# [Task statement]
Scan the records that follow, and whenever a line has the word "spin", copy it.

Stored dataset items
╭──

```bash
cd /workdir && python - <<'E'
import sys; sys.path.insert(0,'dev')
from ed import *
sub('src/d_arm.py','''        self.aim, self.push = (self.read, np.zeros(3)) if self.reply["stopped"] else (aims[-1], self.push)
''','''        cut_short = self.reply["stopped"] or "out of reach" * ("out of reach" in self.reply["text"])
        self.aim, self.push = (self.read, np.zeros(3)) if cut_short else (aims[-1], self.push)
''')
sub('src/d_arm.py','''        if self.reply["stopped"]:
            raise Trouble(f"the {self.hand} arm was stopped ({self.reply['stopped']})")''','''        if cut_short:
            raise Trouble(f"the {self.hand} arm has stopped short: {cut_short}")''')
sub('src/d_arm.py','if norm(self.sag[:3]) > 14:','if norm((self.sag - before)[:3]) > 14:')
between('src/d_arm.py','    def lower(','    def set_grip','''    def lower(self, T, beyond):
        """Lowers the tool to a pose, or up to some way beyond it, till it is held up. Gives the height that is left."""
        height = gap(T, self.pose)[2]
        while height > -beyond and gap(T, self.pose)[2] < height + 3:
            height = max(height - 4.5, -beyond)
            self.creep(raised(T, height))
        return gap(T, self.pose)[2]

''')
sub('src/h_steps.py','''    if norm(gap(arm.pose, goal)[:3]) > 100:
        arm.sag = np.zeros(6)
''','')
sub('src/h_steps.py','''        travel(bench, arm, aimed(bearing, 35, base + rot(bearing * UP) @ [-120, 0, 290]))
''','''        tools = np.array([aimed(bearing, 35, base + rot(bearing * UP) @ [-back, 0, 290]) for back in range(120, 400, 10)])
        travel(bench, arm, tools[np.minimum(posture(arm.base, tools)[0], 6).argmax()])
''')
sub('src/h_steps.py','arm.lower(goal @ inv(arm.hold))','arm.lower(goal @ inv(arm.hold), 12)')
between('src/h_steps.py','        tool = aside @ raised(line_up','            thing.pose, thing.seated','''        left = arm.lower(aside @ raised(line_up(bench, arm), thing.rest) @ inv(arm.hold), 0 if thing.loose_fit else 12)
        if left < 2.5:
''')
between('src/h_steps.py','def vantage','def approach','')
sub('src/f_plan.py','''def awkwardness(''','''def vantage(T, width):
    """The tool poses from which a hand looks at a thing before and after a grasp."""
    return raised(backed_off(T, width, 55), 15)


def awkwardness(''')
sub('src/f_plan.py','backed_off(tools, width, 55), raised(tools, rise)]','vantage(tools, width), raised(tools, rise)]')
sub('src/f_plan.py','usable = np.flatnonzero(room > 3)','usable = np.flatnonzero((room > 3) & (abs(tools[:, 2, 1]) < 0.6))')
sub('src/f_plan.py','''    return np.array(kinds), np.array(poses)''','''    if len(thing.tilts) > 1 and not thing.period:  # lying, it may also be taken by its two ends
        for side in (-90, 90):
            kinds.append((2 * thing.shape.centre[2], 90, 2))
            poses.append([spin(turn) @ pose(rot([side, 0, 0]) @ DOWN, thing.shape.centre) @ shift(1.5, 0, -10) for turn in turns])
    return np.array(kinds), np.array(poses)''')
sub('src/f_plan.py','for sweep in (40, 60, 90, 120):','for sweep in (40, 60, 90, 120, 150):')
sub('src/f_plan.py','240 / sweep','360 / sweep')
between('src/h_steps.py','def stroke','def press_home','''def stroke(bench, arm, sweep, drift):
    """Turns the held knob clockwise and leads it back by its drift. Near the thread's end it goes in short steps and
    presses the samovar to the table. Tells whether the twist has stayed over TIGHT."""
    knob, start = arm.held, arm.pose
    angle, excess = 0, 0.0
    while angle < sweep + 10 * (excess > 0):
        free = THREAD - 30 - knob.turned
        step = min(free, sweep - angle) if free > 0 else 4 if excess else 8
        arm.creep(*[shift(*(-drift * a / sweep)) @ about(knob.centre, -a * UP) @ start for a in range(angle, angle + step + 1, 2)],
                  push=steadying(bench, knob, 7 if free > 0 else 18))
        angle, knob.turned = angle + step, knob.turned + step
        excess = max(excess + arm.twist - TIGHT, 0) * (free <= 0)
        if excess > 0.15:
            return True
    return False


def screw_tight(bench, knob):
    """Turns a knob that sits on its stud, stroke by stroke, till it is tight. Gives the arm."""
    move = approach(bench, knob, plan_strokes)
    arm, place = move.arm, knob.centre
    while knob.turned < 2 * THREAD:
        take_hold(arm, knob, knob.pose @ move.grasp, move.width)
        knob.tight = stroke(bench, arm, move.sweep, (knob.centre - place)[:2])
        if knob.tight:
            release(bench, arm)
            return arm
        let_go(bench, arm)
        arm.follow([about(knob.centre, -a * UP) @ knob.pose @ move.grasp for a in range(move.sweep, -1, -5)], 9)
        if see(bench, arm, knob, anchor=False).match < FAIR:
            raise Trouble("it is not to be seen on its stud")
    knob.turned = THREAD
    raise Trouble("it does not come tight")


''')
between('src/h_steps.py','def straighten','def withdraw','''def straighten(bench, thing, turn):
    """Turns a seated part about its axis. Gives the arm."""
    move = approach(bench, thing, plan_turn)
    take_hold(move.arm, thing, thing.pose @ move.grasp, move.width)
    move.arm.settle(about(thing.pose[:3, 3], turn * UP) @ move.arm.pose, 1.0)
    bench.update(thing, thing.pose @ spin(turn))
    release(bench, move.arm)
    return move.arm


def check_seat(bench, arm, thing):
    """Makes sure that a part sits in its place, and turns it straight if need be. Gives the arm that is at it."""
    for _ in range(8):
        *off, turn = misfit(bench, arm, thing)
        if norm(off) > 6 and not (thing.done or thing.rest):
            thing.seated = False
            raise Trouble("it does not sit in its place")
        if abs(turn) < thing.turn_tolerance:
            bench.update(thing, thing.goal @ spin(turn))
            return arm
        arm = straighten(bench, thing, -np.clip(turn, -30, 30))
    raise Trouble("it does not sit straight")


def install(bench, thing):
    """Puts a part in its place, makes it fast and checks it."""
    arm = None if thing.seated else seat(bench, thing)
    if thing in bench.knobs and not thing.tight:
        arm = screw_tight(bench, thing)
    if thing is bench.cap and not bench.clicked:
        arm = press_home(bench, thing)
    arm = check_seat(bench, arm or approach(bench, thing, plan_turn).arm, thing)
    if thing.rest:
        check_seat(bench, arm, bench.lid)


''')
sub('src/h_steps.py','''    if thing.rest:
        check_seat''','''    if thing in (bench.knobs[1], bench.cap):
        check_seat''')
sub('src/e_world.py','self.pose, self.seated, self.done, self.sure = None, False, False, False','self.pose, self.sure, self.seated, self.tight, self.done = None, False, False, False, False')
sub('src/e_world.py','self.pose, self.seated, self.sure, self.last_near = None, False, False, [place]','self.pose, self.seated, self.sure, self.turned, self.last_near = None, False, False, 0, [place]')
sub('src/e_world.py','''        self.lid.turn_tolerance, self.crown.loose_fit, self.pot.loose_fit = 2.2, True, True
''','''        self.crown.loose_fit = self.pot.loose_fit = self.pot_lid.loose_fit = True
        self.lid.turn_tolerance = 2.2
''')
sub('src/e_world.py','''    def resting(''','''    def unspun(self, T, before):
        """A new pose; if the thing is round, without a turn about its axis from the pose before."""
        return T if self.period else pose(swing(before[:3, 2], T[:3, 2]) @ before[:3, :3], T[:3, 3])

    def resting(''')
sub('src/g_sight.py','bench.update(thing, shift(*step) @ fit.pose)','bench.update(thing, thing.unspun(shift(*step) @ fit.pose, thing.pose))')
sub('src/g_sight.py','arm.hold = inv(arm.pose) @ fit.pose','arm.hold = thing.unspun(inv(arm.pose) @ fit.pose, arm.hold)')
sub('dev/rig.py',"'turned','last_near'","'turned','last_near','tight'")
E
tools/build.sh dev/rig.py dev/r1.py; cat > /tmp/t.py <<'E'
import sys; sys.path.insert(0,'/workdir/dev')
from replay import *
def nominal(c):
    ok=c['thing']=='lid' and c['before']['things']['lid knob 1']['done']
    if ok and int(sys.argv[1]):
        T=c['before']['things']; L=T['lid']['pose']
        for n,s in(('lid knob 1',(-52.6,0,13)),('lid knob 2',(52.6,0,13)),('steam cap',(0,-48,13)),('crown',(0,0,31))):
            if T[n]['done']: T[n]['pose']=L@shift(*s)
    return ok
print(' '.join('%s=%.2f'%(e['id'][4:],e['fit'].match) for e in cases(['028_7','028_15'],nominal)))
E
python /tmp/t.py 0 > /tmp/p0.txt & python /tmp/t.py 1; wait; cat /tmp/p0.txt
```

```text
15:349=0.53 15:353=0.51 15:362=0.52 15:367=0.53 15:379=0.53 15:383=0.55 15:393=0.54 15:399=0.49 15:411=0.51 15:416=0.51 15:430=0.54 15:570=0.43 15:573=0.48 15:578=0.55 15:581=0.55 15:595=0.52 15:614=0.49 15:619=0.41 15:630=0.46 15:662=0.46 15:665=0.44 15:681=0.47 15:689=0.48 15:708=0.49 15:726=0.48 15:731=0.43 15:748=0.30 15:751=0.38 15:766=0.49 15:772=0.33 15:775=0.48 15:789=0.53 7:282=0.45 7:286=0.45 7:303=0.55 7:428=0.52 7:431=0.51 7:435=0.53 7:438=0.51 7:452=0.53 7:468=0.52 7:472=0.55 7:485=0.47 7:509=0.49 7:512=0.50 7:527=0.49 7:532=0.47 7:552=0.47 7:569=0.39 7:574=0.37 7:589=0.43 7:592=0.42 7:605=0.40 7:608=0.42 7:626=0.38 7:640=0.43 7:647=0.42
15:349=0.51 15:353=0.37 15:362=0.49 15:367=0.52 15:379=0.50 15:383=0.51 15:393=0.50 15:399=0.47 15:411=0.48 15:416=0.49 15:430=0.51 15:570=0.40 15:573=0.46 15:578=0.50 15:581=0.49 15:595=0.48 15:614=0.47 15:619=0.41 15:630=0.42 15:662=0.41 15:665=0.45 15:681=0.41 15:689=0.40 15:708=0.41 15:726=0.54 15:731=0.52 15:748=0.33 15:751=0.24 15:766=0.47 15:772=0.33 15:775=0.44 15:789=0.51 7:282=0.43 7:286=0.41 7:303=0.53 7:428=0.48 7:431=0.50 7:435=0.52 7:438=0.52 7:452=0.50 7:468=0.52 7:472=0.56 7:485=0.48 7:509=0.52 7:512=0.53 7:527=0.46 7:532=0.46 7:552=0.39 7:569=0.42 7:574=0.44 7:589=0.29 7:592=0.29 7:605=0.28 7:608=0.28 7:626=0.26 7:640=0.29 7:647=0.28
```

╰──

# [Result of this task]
            poses.append([spin(turn) @ pose(rot([side, 0, 0]) @ DOWN, thing.shape.centre) @ shift(1.5, 0, -10) for turn in turns])
    bench.update(thing, thing.pose @ spin(turn))
            bench.update(thing, thing.goal @ spin(turn))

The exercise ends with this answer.